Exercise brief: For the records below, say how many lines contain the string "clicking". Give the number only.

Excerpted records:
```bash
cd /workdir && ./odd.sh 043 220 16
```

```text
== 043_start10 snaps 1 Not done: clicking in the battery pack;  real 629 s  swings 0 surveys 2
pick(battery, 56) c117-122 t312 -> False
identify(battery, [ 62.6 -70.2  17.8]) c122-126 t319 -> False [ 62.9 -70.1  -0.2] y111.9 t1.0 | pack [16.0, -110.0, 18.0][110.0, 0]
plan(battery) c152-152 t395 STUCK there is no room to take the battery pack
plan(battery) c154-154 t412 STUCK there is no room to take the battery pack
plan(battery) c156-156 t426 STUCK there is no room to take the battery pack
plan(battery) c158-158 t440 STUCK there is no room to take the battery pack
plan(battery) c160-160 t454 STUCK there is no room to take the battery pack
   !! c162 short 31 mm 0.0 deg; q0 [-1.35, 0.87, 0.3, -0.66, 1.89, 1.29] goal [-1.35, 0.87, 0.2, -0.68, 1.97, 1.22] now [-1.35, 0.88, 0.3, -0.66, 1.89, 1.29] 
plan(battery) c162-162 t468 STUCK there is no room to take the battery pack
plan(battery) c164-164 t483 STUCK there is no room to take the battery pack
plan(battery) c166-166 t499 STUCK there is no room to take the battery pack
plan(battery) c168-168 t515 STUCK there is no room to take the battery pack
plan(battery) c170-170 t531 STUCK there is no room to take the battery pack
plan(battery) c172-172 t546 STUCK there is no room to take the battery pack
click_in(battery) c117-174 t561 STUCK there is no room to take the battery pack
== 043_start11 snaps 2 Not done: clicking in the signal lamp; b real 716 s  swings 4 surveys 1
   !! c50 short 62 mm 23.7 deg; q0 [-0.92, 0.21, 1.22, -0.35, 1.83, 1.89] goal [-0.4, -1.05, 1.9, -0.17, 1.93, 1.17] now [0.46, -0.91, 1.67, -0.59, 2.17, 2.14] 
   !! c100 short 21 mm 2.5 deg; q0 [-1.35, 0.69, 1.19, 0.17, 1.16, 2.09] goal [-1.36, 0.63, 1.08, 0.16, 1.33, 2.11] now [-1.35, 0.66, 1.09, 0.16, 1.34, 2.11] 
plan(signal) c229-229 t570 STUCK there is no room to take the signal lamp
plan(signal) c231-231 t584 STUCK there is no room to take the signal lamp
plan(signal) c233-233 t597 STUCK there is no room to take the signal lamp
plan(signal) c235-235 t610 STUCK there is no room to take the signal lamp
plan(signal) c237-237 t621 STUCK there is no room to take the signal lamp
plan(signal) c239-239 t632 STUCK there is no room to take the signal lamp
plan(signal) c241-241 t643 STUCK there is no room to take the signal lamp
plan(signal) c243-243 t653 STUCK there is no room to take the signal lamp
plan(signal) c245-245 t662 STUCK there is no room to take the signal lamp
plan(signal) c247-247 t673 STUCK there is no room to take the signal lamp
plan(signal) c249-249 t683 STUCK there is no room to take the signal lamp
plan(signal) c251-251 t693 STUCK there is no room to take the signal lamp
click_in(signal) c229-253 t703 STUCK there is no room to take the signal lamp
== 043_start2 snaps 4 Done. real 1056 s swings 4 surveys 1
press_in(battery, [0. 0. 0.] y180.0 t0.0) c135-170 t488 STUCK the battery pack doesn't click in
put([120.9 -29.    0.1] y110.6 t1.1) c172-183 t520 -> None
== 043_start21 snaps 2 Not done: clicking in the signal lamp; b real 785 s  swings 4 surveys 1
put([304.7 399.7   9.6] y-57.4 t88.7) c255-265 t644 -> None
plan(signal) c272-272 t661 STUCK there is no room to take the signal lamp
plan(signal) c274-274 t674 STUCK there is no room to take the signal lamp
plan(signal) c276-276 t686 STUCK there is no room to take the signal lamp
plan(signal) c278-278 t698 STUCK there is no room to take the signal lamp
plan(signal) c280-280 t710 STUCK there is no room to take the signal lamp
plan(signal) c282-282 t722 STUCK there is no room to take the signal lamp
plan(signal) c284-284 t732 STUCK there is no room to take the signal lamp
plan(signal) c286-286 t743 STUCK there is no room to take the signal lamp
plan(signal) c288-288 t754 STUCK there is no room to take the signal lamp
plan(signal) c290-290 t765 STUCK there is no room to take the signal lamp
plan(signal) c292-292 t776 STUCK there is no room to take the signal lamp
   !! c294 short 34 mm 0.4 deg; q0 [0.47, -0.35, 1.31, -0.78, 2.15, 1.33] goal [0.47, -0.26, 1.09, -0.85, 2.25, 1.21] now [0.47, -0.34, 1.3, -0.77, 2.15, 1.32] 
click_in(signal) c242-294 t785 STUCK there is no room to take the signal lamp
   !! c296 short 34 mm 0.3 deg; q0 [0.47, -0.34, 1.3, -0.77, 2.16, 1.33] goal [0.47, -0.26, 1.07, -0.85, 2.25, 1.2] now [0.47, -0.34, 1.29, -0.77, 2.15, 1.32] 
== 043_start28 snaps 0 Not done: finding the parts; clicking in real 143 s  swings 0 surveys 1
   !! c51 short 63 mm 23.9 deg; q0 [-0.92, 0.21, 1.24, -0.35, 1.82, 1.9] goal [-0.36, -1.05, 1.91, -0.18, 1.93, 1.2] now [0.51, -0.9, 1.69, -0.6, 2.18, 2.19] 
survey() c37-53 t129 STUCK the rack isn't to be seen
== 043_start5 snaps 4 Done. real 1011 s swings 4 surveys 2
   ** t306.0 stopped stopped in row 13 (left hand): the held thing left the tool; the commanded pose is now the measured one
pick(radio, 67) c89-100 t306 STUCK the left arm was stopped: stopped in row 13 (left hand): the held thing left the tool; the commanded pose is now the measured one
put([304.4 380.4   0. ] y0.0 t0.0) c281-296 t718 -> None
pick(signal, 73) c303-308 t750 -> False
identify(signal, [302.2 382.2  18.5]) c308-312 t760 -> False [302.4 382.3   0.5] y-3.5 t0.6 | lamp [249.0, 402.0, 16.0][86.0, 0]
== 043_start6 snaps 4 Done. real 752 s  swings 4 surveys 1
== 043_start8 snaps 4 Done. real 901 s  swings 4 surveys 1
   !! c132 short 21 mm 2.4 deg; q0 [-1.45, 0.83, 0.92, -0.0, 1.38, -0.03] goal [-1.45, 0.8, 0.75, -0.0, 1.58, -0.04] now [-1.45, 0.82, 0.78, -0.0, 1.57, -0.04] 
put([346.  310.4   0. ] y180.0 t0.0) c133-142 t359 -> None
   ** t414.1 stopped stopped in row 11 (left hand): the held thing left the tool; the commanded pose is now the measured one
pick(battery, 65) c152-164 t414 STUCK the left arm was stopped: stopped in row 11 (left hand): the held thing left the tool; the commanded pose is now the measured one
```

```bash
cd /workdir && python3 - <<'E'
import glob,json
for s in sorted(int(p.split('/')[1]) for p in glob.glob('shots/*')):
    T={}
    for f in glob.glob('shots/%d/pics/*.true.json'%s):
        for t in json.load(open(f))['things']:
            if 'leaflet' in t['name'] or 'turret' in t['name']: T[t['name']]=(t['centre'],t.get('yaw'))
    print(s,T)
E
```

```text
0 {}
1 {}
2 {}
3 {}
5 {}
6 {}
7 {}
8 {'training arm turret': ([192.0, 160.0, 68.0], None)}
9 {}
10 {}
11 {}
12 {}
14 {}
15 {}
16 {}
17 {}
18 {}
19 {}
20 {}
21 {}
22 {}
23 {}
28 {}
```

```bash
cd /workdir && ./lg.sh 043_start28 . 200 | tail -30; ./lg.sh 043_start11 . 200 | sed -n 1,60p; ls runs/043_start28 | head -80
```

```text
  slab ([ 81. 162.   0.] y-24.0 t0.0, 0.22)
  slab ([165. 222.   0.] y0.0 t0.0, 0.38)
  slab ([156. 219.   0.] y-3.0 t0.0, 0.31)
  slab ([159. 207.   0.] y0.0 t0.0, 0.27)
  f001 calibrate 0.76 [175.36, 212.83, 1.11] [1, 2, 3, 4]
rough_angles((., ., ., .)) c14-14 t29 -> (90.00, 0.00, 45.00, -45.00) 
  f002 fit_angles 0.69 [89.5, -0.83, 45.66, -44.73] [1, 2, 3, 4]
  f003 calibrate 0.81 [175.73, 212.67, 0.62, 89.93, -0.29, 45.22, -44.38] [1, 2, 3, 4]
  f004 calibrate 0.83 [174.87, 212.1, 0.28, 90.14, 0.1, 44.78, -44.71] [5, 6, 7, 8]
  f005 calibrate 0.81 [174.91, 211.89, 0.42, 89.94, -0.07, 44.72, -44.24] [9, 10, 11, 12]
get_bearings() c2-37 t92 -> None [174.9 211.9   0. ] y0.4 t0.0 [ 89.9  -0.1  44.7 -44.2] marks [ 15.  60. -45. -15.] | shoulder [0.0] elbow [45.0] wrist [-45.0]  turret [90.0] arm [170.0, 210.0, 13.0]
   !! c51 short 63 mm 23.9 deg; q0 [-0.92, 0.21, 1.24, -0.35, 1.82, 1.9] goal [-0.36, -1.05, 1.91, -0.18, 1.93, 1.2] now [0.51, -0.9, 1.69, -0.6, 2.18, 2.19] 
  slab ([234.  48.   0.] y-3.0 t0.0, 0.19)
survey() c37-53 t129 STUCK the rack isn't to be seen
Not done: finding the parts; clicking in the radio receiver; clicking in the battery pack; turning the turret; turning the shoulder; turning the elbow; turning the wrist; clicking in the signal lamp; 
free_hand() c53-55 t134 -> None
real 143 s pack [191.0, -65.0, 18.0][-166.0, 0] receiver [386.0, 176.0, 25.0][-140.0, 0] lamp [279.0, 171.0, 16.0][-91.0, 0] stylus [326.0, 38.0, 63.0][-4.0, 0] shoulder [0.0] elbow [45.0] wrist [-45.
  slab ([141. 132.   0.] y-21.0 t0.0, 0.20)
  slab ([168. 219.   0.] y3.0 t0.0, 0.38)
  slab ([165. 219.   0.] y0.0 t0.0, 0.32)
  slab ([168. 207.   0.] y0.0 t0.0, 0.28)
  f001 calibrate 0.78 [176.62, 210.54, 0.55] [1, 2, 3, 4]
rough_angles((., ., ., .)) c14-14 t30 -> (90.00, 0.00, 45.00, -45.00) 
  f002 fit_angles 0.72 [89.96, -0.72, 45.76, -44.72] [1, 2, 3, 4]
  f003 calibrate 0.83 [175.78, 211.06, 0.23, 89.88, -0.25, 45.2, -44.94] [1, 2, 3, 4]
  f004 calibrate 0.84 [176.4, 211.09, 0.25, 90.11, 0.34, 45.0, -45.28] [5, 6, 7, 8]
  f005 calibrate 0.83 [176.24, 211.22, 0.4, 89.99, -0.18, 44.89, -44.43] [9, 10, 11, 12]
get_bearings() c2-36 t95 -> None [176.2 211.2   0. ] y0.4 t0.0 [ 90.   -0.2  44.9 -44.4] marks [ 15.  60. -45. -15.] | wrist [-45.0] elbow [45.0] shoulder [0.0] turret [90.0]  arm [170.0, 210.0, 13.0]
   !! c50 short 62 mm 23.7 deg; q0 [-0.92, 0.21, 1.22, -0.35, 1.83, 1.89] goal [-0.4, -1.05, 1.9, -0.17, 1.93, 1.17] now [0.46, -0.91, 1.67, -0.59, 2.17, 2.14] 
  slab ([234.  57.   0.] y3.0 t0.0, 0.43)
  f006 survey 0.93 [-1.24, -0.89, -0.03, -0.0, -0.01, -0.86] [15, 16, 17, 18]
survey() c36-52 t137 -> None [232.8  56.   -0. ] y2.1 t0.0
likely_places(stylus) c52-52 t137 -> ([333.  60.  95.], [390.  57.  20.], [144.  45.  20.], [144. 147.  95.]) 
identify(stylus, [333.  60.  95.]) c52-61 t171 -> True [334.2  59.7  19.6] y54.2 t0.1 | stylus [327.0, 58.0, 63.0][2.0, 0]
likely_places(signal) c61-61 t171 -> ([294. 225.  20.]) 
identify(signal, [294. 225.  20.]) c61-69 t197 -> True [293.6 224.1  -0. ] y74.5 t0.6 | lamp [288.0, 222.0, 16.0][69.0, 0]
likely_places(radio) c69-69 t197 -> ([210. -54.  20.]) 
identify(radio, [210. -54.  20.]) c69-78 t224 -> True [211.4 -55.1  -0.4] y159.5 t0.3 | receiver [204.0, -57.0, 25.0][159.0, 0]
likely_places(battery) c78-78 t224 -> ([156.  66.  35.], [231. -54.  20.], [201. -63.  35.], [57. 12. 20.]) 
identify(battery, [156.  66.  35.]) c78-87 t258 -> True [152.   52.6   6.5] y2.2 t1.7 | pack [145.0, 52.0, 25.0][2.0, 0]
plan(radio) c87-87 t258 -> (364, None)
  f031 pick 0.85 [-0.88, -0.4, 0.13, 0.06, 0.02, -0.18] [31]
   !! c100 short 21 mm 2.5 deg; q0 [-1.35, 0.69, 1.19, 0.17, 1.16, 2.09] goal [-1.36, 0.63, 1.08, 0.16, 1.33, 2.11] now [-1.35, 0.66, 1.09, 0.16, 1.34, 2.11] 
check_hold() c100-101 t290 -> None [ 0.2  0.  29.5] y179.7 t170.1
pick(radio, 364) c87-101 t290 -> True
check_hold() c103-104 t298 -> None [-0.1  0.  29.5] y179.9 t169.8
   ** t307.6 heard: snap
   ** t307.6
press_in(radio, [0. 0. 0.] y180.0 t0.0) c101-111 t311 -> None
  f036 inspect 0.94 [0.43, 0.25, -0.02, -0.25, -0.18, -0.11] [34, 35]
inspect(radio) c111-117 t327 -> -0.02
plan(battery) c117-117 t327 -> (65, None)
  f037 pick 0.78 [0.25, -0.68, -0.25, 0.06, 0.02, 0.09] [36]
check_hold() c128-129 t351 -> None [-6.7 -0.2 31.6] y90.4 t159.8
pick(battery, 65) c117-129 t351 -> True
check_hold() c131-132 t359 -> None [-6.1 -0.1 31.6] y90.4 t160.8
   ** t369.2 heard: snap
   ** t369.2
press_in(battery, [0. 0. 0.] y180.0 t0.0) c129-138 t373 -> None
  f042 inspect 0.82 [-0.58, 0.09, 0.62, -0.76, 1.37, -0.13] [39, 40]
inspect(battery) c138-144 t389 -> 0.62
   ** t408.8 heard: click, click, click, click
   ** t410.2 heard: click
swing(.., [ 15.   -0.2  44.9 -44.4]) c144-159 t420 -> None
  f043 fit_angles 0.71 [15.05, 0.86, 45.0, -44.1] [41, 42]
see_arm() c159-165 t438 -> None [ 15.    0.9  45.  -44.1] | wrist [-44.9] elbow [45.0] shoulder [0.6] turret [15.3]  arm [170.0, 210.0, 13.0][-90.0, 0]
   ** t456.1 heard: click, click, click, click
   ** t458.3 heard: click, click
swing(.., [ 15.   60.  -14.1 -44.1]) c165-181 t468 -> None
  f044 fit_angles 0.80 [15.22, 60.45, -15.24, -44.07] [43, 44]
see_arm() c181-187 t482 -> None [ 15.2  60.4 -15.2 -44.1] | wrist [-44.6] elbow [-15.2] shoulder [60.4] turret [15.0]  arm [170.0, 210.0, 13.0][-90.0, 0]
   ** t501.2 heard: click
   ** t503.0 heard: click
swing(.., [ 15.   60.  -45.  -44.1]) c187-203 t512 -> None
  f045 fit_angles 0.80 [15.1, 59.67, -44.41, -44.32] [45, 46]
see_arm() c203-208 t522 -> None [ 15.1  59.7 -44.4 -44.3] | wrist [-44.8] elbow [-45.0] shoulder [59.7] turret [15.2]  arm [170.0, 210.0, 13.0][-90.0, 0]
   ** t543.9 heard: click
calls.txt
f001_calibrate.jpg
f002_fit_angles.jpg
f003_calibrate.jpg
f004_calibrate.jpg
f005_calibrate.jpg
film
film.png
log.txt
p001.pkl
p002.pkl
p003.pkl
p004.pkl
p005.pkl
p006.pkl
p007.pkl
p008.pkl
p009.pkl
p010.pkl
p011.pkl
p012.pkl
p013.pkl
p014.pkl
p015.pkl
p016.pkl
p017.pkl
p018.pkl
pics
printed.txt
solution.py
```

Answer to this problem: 5